Spin current generation via magnetic skyrmion, bimeron, and meron crystals

Problem Statement
The central challenge in spintronics is the efficient generation and control of spin currents to enable energy-efficient, high-speed information processing. While various mechanisms exist for nonmagnetic systems (e.g., spin Hall effects in heavy metals) and ferromagnetic systems (e.g., spin pumping, spin Seebeck effect), the potential of topological spin textures as efficient spin current sources remains not fully understood. Previous theoretical studies on topological textures, such as magnetic skyrmions, have largely focused on systems with net magnetization and often neglected the effects of spin-orbit coupling (SOC). Furthermore, most prior work has concentrated on spin currents with out-of-plane polarization, leaving the generation of in-plane polarized spin currents and the behavior of textures with zero net magnetization (such as meron crystals) largely unexplored.

Methodology
The authors theoretically investigate spin current generation in a two-dimensional model where itinerant electrons are coupled to localized moments forming topological spin textures on a square lattice. The study employs the following approach:

• Model Hamiltonian: The system is described by a Kondo lattice (s–d) model coupled with Rashba-type spin-orbit coupling. The localized spins are treated as classical vectors with unit length.
• Spin Textures: Three distinct two-dimensional topological textures are analyzed:
  1. Skyrmion Crystal (SkX): Features out-of-plane magnetization.
  2. Bimeron Crystal (BmX): Features in-plane magnetization.
  3. Meron Crystal (MX): Features zero net magnetization.
     All three share a common out-of-plane emergent magnetic field but differ in their magnetization directions and symmetries.
• Calculation Techniques: The electronic structure is obtained via exact diagonalization of the Bloch Hamiltonian in the magnetic Brillouin zone.
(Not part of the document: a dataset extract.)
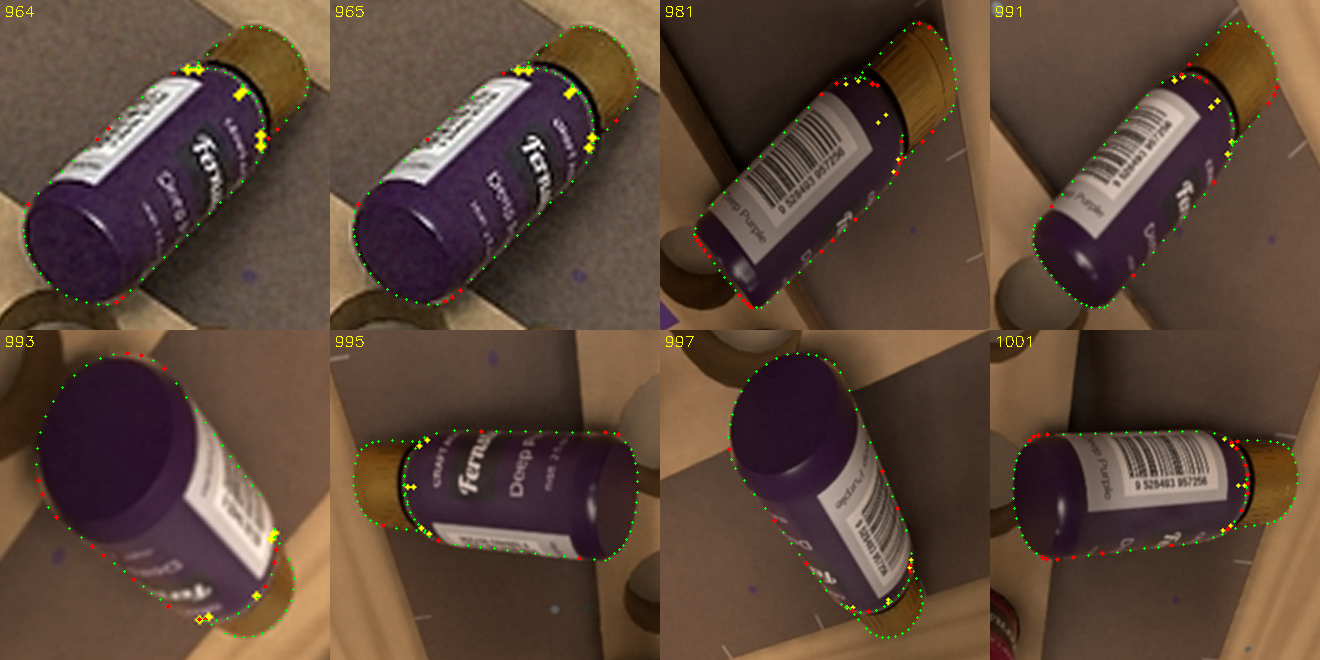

Transport properties are evaluated using linear response theory, calculating both intrinsic contributions (via the Kubo formula and Berry curvature) and dissipative contributions (via Boltzmann transport theory).
• Symmetry Analysis: The results are cross-verified using group theoretical analysis based on the spin space group (for systems without SOC) and the magnetic space group (for systems with SOC).

Key Contributions and Results
The study systematically evaluates spin conductivities for all spin-polarization components (x, y, z) in both longitudinal and transverse channels, comparing scenarios with and without SOC.

1. Behavior Without SOC:

   • SkX and BmX: Both generate spin currents polarized along their respective magnetization directions (out-of-plane for SkX, in-plane for BmX). The transport properties of the BmX are identical to those of the SkX under a 90° spin rotation.
   • MX: Despite having a nontrivial topological number and an emergent magnetic field, the MX generates no spin current in the absence of SOC due to the lack of spin splitting in the band structure.

2. Behavior With Rashba SOC:

   • SkX: The behavior remains qualitatively unchanged; spin currents are generated only along the out-of-plane magnetization direction.
   • BmX: The introduction of SOC breaks the fourfold rotational symmetry of the electronic structure. Consequently, the BmX generates nonzero spin currents in multiple polarization directions (both along and perpendicular to the magnetization), distinguishing it from the SkX.
   • MX: This is the most significant finding. Despite having zero net magnetization, the MX exhibits a pronounced spin current with out-of-plane spin polarization at specific electron fillings (e.g., $n_e = 1$). This arises from an enhanced spin Berry curvature driven by specific band degeneracies protected by nonsymmorphic symmetries at the Brillouin zone boundary (XM and YM lines). The calculated spin Hall angle for the MX is estimated to be significantly larger than that of typical heavy metals, reaching over 110% at zero temperature in the ideal model.

3. Symmetry Analysis:
   The authors demonstrate that the observed transport properties are strictly governed by magnetic symmetries. The spin space group dictates the allowed components in the absence of SOC, while the magnetic space group determines the allowed components when SOC is present. The analysis confirms that the unique spin current generation in the MX is a direct consequence of its specific symmetry-protected band degeneracy.

Significance and Claims
The paper claims that topological spin textures serve as efficient sources of spin currents even in the absence of net magnetization. Specifically:

• The study expands the design space for spintronic devices based on topological magnetic metals by highlighting textures like the Meron Crystal (MX) and Bimeron Crystal (BmX).
• It establishes that SOC is a critical factor that can qualitatively alter spin transport, enabling spin current generation in zero-net-magnetization systems (MX) and diversifying polarization directions in in-plane magnetized systems (BmX).
• The findings suggest that the MX, which produces sizable spin-polarized currents without generating stray magnetic fields, is a promising candidate for integration into densely packed spintronic architectures, potentially offering advantages over traditional ferromagnetic sources.
• The work underscores the importance of considering both intrinsic and dissipative contributions, as well as the full symmetry of the system, when evaluating spin current generation in topological magnets.